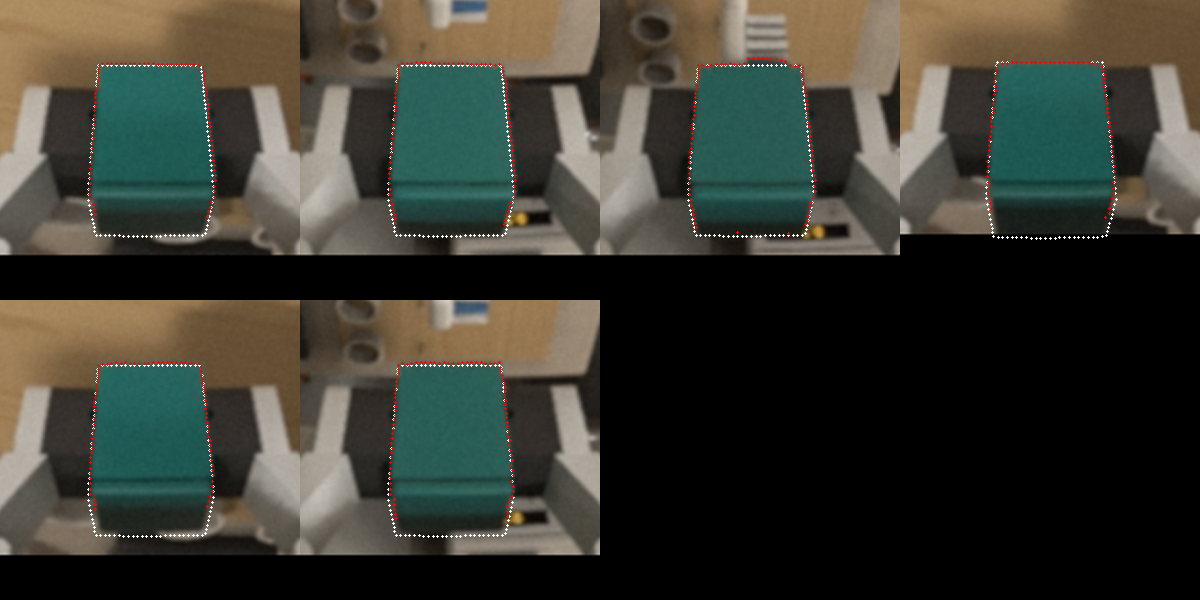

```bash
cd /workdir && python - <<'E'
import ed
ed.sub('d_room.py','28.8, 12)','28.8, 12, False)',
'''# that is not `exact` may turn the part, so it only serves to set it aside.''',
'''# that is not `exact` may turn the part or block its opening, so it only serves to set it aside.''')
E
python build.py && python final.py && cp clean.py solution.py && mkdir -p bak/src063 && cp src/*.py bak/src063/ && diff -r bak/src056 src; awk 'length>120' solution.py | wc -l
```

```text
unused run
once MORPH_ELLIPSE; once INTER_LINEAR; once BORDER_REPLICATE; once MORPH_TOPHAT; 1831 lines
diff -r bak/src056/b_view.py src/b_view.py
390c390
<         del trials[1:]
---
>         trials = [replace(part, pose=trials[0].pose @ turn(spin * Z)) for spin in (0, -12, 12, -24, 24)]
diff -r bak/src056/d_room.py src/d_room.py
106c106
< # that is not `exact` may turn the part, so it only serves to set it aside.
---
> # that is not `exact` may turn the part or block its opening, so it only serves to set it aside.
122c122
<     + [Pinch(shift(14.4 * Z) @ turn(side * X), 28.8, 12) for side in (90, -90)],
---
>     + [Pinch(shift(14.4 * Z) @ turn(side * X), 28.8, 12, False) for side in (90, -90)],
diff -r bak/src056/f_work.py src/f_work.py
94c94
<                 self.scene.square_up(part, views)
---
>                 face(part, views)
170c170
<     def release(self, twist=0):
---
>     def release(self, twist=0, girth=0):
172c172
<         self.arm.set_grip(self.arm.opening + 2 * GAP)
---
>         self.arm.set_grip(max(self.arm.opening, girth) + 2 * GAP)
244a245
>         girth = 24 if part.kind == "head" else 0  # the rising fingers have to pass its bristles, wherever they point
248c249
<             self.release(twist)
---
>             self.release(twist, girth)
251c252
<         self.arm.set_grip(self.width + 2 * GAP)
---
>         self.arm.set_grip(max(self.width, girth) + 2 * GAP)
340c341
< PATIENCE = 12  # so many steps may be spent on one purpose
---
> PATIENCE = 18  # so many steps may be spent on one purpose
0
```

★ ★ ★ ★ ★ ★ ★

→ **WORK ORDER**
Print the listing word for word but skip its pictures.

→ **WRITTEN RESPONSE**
```bash
cd /workdir && python - <<'E'
import ed
ed.sub('d_room.py','28.8, 12)','28.8, 12, False)',
'''# that is not `exact` may turn the part, so it only serves to set it aside.''',
'''# that is not `exact` may turn the part or block its opening, so it only serves to set it aside.''')
E
python build.py && python final.py && cp clean.py solution.py && mkdir -p bak/src063 && cp src/*.py bak/src063/ && diff -r bak/src056 src; awk 'length>120' solution.py | wc -l
```

```text
unused run
once MORPH_ELLIPSE; once INTER_LINEAR; once BORDER_REPLICATE; once MORPH_TOPHAT; 1831 lines
diff -r bak/src056/b_view.py src/b_view.py
390c390
<         del trials[1:]
---
>         trials = [replace(part, pose=trials[0].pose @ turn(spin * Z)) for spin in (0, -12, 12, -24, 24)]
diff -r bak/src056/d_room.py src/d_room.py
106c106
< # that is not `exact` may turn the part, so it only serves to set it aside.
---
> # that is not `exact` may turn the part or block its opening, so it only serves to set it aside.
122c122
<     + [Pinch(shift(14.4 * Z) @ turn(side * X), 28.8, 12) for side in (90, -90)],
---
>     + [Pinch(shift(14.4 * Z) @ turn(side * X), 28.8, 12, False) for side in (90, -90)],
diff -r bak/src056/f_work.py src/f_work.py
94c94
<                 self.scene.square_up(part, views)
---
>                 face(part, views)
170c170
<     def release(self, twist=0):
---
>     def release(self, twist=0, girth=0):
172c172
<         self.arm.set_grip(self.arm.opening + 2 * GAP)
---
>         self.arm.set_grip(max(self.arm.opening, girth) + 2 * GAP)
244a245
>         girth = 24 if part.kind == "head" else 0  # the rising fingers have to pass its bristles, wherever they point
248c249
<             self.release(twist)
---
>             self.release(twist, girth)
251c252
<         self.arm.set_grip(self.width + 2 * GAP)
---
>         self.arm.set_grip(max(self.width, girth) + 2 * GAP)
340c341
< PATIENCE = 12  # so many steps may be spent on one purpose
---
> PATIENCE = 18  # so many steps may be spent on one purpose
0
```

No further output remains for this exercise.